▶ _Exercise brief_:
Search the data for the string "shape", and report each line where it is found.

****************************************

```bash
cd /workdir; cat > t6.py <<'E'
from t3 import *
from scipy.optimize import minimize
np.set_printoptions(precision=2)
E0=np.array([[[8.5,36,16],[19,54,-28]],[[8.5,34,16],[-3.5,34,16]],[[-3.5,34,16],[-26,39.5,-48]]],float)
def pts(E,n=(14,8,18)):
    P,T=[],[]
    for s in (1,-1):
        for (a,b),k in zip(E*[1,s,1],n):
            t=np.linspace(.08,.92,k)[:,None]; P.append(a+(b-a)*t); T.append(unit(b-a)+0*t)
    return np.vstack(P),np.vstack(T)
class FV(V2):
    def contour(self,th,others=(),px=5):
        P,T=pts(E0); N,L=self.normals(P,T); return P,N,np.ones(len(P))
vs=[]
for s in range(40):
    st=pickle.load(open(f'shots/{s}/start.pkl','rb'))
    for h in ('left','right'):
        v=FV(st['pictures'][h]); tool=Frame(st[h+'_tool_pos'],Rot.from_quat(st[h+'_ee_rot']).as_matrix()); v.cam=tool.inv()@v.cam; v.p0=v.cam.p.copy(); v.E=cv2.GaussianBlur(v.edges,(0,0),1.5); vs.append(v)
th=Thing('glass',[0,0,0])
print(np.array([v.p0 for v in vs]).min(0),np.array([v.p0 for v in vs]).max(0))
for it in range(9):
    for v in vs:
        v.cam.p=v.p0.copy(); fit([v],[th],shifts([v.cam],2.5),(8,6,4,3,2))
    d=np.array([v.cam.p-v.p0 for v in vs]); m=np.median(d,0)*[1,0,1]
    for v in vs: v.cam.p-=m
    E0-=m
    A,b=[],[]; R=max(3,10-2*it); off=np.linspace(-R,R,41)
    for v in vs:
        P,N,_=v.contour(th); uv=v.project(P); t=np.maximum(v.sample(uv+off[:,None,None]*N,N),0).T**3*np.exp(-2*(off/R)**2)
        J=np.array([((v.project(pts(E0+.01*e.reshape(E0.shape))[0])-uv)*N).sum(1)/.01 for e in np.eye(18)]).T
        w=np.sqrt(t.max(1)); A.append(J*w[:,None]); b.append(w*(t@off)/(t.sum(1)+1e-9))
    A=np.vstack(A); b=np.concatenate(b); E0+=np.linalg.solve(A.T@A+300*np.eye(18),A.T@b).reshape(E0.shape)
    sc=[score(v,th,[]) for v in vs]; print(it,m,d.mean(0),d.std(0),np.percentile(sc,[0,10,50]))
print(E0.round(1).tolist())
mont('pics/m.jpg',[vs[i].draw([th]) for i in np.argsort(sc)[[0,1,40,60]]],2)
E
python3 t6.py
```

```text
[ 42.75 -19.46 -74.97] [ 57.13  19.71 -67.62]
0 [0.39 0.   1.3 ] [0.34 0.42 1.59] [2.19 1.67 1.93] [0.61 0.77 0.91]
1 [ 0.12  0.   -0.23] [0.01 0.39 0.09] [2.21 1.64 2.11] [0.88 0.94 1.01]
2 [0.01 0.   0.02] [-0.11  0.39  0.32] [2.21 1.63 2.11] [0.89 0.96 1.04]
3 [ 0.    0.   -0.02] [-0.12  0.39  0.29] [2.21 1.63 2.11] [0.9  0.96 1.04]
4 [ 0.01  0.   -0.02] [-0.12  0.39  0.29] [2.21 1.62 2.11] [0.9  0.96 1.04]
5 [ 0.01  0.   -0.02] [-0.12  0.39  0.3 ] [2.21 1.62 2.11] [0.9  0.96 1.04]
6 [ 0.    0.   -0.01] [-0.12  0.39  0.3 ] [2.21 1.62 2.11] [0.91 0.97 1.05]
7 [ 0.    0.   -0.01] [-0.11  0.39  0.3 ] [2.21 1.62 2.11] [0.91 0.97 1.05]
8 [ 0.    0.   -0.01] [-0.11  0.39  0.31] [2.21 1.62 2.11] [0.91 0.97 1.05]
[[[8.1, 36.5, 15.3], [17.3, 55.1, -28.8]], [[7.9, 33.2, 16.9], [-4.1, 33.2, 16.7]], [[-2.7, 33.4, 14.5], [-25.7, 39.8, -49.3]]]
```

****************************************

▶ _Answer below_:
        J=np.array([((v.project(pts(E0+.01*e.reshape(E0.shape))[0])-uv)*N).sum(1)/.01 for e in np.eye(18)]).T
    A=np.vstack(A); b=np.concatenate(b); E0+=np.linalg.solve(A.T@A+300*np.eye(18),A.T@b).reshape(E0.shape)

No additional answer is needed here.